Roberto Corro

Personal information
- Full name: Roberto Jaime Corro
- Date of birth: 7 August 1956 (age 69)
- Place of birth: Morón, Buenos Aires, Argentina
- Position: Forward

Senior career*
- Years: Team / Apps / (Gls)
- 1977–1985: Argentino Peñarol [es]
- 1979: → Kimberley MdP (loan) / 10 / (2)
- 1980: → San Lorenzo (loan) / 12 / (3)
- 1981–1984: → Unión San Vicente [es] (loan) / 25 / (7)
- 1984–1985: → Estudiantes RC (loan) / 6 / (0)
- 1985: → Racing de Córdoba (loan) / 9 / (3)
- 1986–1989: Deportivo Maipú / 117 / (30)
- 1989–1990: Unión Española / 31 / (7)
- 1991–1992: Coquimbo Unido / 43 / (6)
- 1993–1995: Regional Atacama / 75 / (9)
- 1996–1997: Deportes Arica
- 1998: Regional Atacama

= Roberto Corro =

Argentine footballer

Roberto Jaime Corro (born 7 August 1956) is an Argentine former footballer who played as a forward.

==Playing career==
Born in Morón, Buenos Aires, Argentina, Corro trialed with several football clubs until he joined Argentino Peñarol in 1977. From 1979 to 1985, he was loaned out to Kimberley de Mar del Plata, San Lorenzo, Unión San Vicente, Estudiantes de Río Cuarto and Racing de Córdoba, all of them in the Argentine Primera División.

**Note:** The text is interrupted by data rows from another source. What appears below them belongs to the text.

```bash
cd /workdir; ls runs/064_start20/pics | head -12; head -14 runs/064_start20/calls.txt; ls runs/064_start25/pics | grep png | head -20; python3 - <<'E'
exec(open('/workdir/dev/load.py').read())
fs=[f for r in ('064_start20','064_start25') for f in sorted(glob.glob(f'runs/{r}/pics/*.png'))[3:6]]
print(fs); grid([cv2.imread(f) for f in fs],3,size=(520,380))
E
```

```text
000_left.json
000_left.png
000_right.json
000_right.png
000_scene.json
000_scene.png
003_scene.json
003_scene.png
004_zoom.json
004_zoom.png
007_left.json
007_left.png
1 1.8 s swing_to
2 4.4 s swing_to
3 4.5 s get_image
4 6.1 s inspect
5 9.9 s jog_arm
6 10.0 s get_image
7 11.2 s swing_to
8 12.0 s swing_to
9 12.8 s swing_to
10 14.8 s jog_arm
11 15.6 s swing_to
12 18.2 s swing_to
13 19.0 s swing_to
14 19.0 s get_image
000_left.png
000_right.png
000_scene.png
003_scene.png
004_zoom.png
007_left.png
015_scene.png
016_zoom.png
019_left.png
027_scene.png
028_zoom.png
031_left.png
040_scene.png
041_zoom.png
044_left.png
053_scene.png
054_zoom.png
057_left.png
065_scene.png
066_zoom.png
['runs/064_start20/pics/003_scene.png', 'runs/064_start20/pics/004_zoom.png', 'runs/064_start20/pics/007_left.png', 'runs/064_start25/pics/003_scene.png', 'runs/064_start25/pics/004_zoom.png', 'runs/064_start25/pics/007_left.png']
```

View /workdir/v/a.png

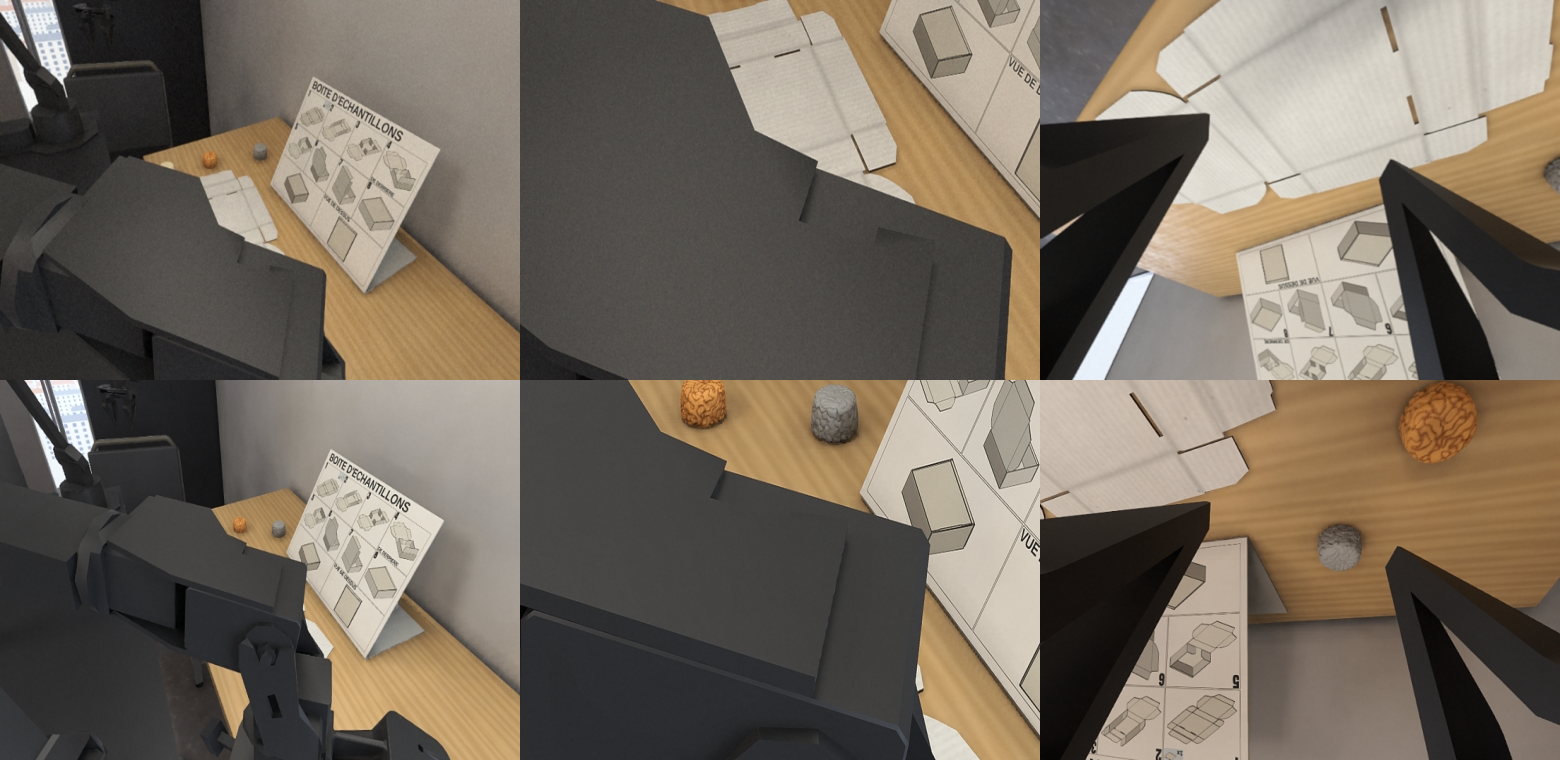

From 1986 to 1989, Corro played for Deportivo Maipú. He was part of the squad that got promotion to Primera B Nacional by first time in 1986.

In 1989, Corro moved to Chile and spent seasons with Unión Española, Coquimbo Unido, Regional Atacama and Deportes Arica. He was part of the Coquimbo Unido squad that became the 1991 Primera División runner-up and took part in the 1992 Copa Libertadores, the first time for them.

He retired playing for Regional Atacama, aged 42.

==Post-retirement==
Corro settled in Copiapó, Chile, naturalized Chilean by residence and worked in mining.